Culture  /  Museum Review

Ben Shahn, the Lefty Artist Who Was Left Behind

Shahn was an American phenomenon, but a new retrospective suggests that we’ve come to prize his politics over his accomplishments.

“Ben Shahn, On Nonconformity,” the new show at the Jewish Museum, is the first retrospective of Shahn’s work in America since 1978. It reportedly had a difficult time finding a U.S. home after it opened, at Madrid’s Museo Reina Sofía, in 2023, and one can see why. The curators seem to have licked a finger and held it to the political winds. As the catalogue states, the exhibition intends to read Shahn’s paintings, posters, drawings, and photographs “through the lens of contemporary diversity and equity perspectives.” There’s no outpouring of new research, no bigger-than-ever assemblage of buried or forgotten work. Instead, the gambit here is to shock-paddle Shahn back to life, as an unsung national hero: a progressive who rallied to the causes of labor, civil rights, and social welfare, and whose art we should appreciate because of his exemplary politics. The mystery that the show never addresses is why people once cared so much about his art—and why we should, today.

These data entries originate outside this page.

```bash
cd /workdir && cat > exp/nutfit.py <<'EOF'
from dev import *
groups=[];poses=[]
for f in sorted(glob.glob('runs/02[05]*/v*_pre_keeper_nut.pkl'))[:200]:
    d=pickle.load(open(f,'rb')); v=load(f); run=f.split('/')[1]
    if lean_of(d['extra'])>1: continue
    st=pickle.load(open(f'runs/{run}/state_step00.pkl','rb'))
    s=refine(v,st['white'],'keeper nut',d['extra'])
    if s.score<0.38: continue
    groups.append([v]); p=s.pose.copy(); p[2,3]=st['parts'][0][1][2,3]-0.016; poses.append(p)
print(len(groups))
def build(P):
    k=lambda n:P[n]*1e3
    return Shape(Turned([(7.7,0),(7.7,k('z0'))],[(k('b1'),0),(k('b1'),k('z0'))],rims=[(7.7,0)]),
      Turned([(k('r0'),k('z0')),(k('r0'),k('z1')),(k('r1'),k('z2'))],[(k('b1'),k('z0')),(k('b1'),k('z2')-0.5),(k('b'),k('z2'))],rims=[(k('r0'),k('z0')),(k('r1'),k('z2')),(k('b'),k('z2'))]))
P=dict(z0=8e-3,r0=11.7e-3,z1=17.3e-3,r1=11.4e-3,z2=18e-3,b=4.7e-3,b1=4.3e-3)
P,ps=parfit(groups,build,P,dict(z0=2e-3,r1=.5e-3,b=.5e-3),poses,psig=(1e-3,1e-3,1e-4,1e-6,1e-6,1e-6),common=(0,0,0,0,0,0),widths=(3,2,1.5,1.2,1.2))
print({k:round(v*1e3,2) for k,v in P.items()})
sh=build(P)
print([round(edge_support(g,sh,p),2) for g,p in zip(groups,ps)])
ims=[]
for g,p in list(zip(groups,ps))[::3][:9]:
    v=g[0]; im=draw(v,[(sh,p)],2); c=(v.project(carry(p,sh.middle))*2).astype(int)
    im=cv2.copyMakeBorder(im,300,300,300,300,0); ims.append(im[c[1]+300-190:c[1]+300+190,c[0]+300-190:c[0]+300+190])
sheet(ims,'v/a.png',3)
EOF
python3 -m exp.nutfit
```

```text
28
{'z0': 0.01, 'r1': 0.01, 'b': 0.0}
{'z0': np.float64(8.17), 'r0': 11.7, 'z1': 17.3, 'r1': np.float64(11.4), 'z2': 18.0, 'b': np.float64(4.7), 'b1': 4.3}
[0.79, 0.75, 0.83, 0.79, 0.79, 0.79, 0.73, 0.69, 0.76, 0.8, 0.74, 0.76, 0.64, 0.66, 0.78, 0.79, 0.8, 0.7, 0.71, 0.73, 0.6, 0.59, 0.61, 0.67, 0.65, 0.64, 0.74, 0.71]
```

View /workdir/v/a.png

Shahn was born in Lithuania in 1898, under the fist of Russian rule, and arrived at Ellis Island in 1906, with more than a hundred thousand other Jews from Eastern Europe. He apprenticed as a lithographer, learning to mix acid, sharpen chisels, and prep lithography stones before progressing to letters, drilling himself for months on the roman alphabet. While working on and off, he paid his way through classes at N.Y.U., City College, and the National Academy of Design, and deepened his arts education on trips to Europe and North Africa. His most important influence, though, remained lithography—its limestone and grease pencil—and the engraver’s chisel. These tools molded Shahn as a draftsman and gave him a signature style, even in his paintings. Look at almost any canvas and you can see his rough black line at work, corralling and structuring muddy splotches of paint.

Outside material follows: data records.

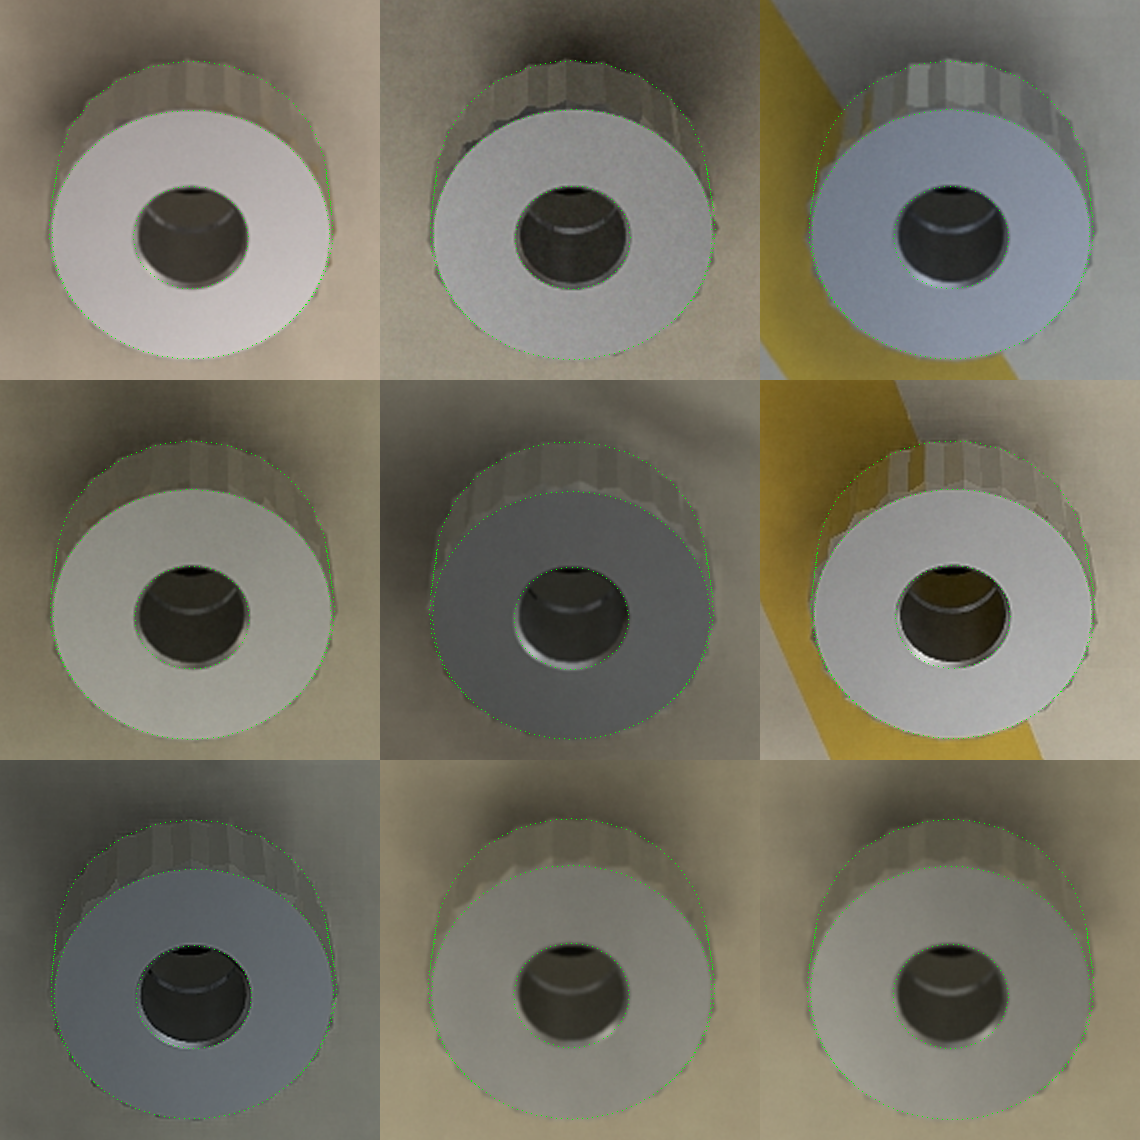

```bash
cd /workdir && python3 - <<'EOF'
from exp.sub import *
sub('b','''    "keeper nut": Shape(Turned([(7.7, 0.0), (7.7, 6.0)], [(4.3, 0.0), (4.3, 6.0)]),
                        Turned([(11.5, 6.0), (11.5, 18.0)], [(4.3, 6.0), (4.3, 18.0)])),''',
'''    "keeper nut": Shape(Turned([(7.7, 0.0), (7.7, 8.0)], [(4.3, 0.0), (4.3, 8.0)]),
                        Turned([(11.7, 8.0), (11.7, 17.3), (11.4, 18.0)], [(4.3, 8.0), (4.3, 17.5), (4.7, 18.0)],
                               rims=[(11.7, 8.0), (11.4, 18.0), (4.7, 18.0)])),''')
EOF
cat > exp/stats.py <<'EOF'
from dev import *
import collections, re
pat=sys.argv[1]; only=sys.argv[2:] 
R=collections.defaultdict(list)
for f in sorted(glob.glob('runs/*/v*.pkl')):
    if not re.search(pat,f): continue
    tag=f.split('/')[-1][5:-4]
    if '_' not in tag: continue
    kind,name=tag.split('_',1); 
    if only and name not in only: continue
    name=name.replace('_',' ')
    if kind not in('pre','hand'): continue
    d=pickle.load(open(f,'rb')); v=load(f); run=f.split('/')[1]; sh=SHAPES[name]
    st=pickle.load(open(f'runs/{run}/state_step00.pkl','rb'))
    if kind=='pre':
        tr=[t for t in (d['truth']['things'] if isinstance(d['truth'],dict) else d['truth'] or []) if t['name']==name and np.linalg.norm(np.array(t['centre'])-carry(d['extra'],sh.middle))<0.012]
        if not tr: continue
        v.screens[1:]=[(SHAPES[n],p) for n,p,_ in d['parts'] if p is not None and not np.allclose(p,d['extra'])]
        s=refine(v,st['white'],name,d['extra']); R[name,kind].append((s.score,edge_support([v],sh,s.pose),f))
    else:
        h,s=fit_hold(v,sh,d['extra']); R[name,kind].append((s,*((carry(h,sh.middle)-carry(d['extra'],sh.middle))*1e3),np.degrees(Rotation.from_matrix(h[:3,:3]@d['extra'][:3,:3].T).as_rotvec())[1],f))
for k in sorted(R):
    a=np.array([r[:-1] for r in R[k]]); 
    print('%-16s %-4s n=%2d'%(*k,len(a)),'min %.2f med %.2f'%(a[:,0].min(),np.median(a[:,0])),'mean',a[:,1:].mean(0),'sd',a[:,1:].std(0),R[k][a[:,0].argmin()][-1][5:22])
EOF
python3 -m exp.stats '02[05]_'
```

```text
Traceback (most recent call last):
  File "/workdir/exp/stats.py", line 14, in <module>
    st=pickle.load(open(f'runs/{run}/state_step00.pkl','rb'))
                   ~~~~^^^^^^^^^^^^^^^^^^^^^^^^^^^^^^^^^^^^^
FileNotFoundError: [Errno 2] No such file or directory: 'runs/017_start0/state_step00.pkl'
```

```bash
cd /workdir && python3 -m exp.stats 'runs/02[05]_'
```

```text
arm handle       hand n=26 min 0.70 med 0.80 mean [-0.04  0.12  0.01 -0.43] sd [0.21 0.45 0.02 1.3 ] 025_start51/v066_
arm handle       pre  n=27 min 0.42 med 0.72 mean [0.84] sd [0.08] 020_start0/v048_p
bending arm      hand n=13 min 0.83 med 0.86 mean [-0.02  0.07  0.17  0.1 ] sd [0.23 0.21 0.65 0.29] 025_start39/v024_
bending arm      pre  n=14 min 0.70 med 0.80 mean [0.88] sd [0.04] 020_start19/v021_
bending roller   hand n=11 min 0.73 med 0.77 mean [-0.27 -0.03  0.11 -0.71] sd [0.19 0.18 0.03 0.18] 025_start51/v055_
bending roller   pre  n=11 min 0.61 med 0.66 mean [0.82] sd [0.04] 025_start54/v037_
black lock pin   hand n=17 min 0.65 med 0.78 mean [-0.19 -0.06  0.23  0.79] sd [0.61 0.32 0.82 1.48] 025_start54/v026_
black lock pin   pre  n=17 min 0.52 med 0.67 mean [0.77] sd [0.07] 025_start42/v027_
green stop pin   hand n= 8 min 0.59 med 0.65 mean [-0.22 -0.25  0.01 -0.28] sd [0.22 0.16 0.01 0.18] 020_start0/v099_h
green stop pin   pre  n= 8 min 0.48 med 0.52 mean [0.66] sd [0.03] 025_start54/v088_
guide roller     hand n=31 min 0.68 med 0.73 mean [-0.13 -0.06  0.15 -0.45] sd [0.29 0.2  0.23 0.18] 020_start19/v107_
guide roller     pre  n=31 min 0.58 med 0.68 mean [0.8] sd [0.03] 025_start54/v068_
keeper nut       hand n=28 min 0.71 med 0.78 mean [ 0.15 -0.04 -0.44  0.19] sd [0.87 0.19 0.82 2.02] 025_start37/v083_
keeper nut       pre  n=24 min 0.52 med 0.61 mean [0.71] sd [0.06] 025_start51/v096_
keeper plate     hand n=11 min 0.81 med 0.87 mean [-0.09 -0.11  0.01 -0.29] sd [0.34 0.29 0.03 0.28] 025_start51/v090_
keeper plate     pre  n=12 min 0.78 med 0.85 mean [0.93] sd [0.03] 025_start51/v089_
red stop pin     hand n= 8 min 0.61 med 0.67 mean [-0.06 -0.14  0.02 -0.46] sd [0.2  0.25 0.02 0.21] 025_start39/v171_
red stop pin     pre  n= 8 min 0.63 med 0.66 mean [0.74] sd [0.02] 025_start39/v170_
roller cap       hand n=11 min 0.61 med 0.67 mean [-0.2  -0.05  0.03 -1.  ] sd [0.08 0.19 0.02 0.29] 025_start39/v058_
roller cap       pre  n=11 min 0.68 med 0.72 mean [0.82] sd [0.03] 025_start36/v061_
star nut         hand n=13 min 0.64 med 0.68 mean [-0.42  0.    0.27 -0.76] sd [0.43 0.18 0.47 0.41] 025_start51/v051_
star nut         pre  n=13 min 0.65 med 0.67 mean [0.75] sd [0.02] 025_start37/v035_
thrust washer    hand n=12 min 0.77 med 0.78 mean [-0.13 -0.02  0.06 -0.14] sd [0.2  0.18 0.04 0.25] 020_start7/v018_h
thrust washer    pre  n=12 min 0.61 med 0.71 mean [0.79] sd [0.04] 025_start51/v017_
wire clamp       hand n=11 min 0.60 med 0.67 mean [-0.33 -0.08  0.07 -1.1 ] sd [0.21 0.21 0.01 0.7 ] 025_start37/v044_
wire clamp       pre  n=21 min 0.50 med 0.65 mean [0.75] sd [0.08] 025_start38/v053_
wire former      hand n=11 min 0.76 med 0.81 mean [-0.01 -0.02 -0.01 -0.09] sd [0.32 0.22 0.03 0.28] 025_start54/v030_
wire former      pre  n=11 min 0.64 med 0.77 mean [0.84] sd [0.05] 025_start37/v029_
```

The show offers no glimpse of Shahn’s apprentice years or French-modernist flailing, when he fell under the spell of Cézanne, Matisse, and Rouault, and instead begins with Shahn’s most famous piece: “The Passion of Sacco and Vanzetti” (1931-32). It usually lives downtown, at the Whitney Museum, and here it’s mounted so that it can be seen from the sidewalk on Ninety-second Street, even before you hit the security line. In 1927, Nicola Sacco and Bartolomeo Vanzetti, two working-class Italian anarchists charged with murder, were sent to the electric chair in Massachusetts, setting off protests around the world. Shahn puts the bodies of Sacco and Vanzetti at the foot of the painting, in their coffins, and above them the three members of the Lowell Committee, who affirmed the guilty verdict. The piece, as the title suggests, is a modern-day Crucifixion.